Worked well for Lorenz84 (though seems to be better if we normalize the features), giving the basins_fractions near the correct ones (the exact value depends on transient, how many ics, which features, whether they are normalized or not...).
But it did not work well if we restrict the initial conditions to be around the FP only. It should just give all features in the FP, but that only works if all features are identical. The period estimator feature gives some dispersion on the features, which leads to several clusters being found, instead of one. I think this is the fault of two parts: the current guess of the optimal_radius is not good for that, and the silhouette method is a bit biased towards finding more than 1 cluster.
Worked for Henon also.
The tests on
attractor_mapping_tests.jl
are not always passing, as the algorithm is not finding the correct values perfectly, and sometimes finds some -1 outliers.I made 3 changes. To explain it, first let me remind the idea behind the algorithm. The way 'optimal_radius_dbscan' works is by first defining a range of possible radii for DBSCAN, then iterating on that range to calculate the quality of the clustering for each value, and then later choosing the radius with best clustering. The clustering quality is assessed by the silhouette quantifier.
From Wikipedia: "The silhouette value is a measure of how similar an object is to its own cluster (cohesion) compared to other clusters (separation). The silhouette ranges from −1 to +1, where a high value indicates that the object is well matched to its own cluster and poorly matched to neighboring clusters. If most objects have a high value, then the clustering configuration is appropriate. If many points have a low or negative value, then the clustering configuration may have too many or too few clusters." It is undefined for only one cluster, but the default value they use is 0 (the midpoint).

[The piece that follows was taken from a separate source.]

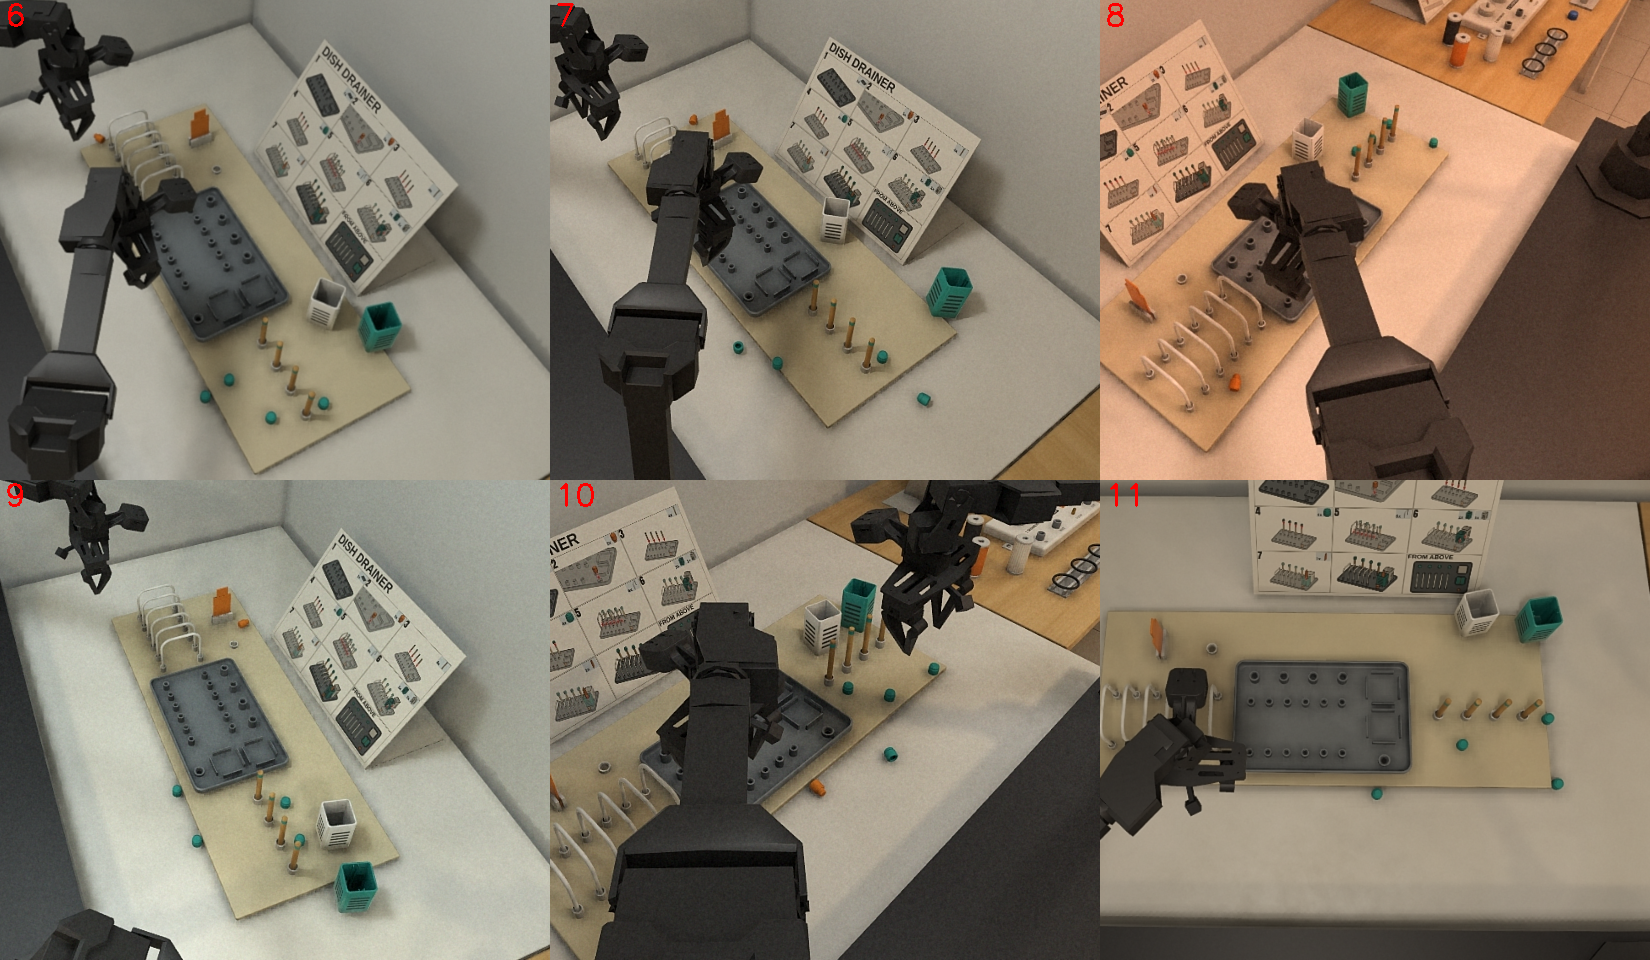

The original way the authors approached this was to identify the radius that maximized the minimum silhouette (increased the lower bound the most). This seems very reasonable, but I found that on the Lorenz84 is led to very high 'optimal_radius', which made it group two clusters together. I changed it to instead maximize the average silhouette value, which made the 'optimal_radius' values go down, and improved the clustering (now it finds 3 clusters, instead of two, much more robustly).
Also, in the previous version the algorithm was ignoring the 0-value silhouettes when calculating the minimum. I admit I can't remember why I wrote it that way. The authors of bSTAB did not implement it in their code either. So I removed it. This fixes the errors that were happening (because sometimes all silhouette values were 0, and the code broke).
I also changed the value assigned to the silhouette when only one cluster is found. Previously, it was -2 (ignored the one-cluster solution). Now it is 0 (as the default in Wikipedia), so it seems to me it is more fair. But we might need to discuss this.
So there is still more to do: the algorithm can still be improved, and I'd still like to run more tests, and of course getting
attractor_mapping_tests.jl
to pass. But this is the current version so far, which is already better than before! I can return to this tomorrow.